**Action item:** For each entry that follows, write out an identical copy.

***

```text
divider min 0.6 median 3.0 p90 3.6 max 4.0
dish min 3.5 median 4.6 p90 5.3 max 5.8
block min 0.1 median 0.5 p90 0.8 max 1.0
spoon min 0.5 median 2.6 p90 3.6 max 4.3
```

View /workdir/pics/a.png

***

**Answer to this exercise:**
```text
divider min 0.6 median 3.0 p90 3.6 max 4.0
dish min 3.5 median 4.6 p90 5.3 max 5.8
block min 0.1 median 0.5 p90 0.8 max 1.0
spoon min 0.5 median 2.6 p90 3.6 max 4.3
```

View /workdir/pics/a.png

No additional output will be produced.